Vado in camera mia a vedere “Ulisse il piacere della
conoscenza!” Bacioni a
tutti!” annunciò Cappello di paglia facendo la sua
momentanea uscita di scena.
Nami,
che come al solito la sapeva più lunga di tutti, fissava
l’archeologa che
russava con tanto di bolla al naso con aria disgustata, quindi disse:
“Chopper,
provagli la febbre! Se qui c’è qualcosa di strano,
lo scoprirò!”.
La
mattina successiva tutti quelli che si recarono sul ponte si trovarono
davanti
Robin che, novella acrobata, camminava sul parapetto tenendosi in
equilibrio
sulle mani e sghignazzando.
“UAOOOOOO!!!!Sei
fortissima!!!” esclamò sbalordito Usopp
strabuzzando gli occhi.
Chopper
gli salì sulle spalle per meglio vedere e gli fece eco:
“Sei un mitooo!
Robin!Robin!”.
“Smettetela
voi due imbecilli! Non c’è niente da
ridere!” urlò la navigatrice, che poi
decise di tentare un approccio diplomatico per capire quanto
l’altra fosse sana
di mente.
“Cara,
sei sicura di star bene? Se vuoi puoi andare a riposarti in camera tua
e a
leggere il tuo bel libro…Che ne dici?”
domandò lei esponendo un sorriso a
trentadue denti.
“Io
dico che sei troppo nervosa carina! Perché non ti rinfreschi
un po’ le idee?”
fece l’archeologa e con un gesto fulmineo afferrò
Nami per un braccio e la
scagliò fuoribordo, restando in equilibrio.
Fra le
risate sguaiate degli spettatori la ragazza annaspò
miseramente, anche se poi,
forte degli insegnamenti di Arlong, era stato un gioco da ragazzi per
lei
raggiungere la nave e scalare la fiancata piantando le unghie nel
legno, tanta
era la collera che provava.
Chopper
e Usopp si nascosero dietro l’albero tremando di paura,
mentre Nami si faceva
avanti sputando litri di acqua marina e strizzandosi i vestiti per
asciugargli.
“Ora
vediamo chi comanda qui, buffona dei miei stivali”

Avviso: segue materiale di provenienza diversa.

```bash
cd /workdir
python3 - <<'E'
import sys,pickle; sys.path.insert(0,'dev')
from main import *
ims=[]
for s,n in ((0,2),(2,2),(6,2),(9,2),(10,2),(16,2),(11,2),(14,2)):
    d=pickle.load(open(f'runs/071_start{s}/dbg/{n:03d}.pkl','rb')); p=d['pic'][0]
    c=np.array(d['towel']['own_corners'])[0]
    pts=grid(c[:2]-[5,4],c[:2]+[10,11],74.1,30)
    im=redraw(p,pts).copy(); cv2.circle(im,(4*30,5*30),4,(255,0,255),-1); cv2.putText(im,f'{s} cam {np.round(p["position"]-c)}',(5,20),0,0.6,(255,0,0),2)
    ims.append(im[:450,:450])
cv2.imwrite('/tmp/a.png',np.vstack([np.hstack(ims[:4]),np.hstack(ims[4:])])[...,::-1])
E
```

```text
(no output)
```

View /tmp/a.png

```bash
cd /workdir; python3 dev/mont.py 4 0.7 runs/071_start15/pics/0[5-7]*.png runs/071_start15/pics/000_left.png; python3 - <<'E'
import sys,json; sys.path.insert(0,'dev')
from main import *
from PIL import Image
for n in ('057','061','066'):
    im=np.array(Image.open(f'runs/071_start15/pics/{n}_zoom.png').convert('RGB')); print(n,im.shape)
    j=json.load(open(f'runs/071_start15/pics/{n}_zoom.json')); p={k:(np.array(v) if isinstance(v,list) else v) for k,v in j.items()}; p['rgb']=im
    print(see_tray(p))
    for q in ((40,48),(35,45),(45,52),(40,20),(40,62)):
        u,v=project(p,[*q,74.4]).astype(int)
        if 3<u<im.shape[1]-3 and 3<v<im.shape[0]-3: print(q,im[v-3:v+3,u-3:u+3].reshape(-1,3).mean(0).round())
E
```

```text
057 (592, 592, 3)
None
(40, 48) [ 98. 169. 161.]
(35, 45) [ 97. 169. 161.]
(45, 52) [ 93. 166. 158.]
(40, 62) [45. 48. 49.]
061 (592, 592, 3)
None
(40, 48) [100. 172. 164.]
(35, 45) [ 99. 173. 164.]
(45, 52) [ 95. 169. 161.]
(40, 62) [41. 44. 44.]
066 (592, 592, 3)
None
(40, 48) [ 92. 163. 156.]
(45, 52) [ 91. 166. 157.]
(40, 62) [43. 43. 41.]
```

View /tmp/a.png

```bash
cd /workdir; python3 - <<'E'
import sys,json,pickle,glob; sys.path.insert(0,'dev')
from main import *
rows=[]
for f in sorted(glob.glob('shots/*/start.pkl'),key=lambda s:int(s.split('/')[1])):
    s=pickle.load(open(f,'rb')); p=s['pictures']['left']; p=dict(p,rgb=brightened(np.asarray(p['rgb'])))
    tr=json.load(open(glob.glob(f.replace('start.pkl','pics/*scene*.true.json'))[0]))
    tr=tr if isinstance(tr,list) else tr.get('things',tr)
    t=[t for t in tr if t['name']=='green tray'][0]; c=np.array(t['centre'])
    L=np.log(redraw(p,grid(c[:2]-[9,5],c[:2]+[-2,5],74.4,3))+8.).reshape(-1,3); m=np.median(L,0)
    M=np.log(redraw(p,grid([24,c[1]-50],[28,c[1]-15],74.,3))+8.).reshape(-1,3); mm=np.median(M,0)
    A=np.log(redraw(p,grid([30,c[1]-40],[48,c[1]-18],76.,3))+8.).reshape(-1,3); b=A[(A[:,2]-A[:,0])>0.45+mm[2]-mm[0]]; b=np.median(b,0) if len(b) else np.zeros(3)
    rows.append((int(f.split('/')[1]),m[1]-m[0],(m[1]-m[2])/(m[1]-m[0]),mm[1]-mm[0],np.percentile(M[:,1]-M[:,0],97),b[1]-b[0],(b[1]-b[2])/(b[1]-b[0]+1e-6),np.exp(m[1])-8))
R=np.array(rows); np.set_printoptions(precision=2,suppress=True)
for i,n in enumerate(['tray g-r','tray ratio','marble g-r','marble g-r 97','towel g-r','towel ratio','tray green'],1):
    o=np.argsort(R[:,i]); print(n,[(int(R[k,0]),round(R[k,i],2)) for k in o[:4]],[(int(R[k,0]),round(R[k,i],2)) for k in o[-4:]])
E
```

gridò fuori dalla grazia di
Dio, ma Robin replicò con una linguaccia.
Si
scatenò una folle corsa con l’archeologa che
correva in lungo e in largo sbraitando
giocosamente: “Non mi prendi! Non mi prendi!”,
tallonata dalla navigatrice che
agitava in aria i pugni.
In
quell’istante Sanji era alle prese con un dilemma.
Per
pranzo aveva preparato una torta, solo che poi si era impantanato a
risolvere
un’equazione necessaria, secondo il libro di ricette, a
stabilire quante fette
dovessero toccare a ciascuna persona.
In un
normale liceo tali frazioni vengono insegnate già in seconda
solo che, poiché
il nostro cuoco non era mai stato a scuola, era già tanto se
riusciva a fare le
divisioni.
Il
biondo si sforzava, scriveva, mordeva la penna, si concentrava
poggiando le mai
sulle tempie, ma era tutto inutile.
“Zoro
,secondo te quanto fa 27x = 81?”.
“E che
ne so?” rispose lo spadaccino intento a pulire le sue lame.
“Io non so neanche
leggere e scrivere! Per quanto mi riguarda potresti chiederlo anche a
Rufy!”
aggiunse sarcasticamente indicando il capitano che, seduto su una sedia
in un
angolo, leggeva un trattato di geometria analitica attraverso due
occhiali
quadrati e spessi che gli davano davvero un’aria da
professorino.
“Allora
signor intelligentone, visto che sei diventato un genio,
perché non mi
rispondi?”.
Cappello
di paglia alzò gli occhi con sufficienza come per dire
“Dici a me, stupido
mortale?”, poi esordì: “Se ci tieni
proprio a saperlo la risposta è x = 3, dove
x sta per una persona. In parole povere, a ognuno toccano tre fette. E
ora vi
saluto, vado a illuminarmi. Chiamatemi ancora se avete bisogno di me.
E’ duro
essere una mente superiore fra tanti sciocchi” ma appena
uscì dalla cucina
qualcuno lo afferrò come con una morsa e lo
trascinò via.
Era
Nami, con tanto di nuvoletta nera sopra la testa, che
nell’altra mano
stringeva, dimostrando una forza erculea, Robin che piangeva e si
divincolava.
I due
furono scaraventati in un angolino, poi la navigatrice
iniziò la ramanzina:
“Allora, non so cosa vi sia accaduto di preciso, ma dal
giorno della botta in
testa siete.. cambiati. Adesso riempite
questi!”esclamò porgendo loro dei
fogli.
Rufy lo
compilò in un attimo con evidente noncuranza, Robin
passò mezz’ora a picchiarsi
la matita sulla fronte e a tracciare sulla carta strani scarabocchi.
I due
fogli erano test d’intelligenza, e quando gli
decifrò Nami ebbe un tuffo al
cuore.
Così
recitavano: QI di Rufy 180, QI di Robin 30!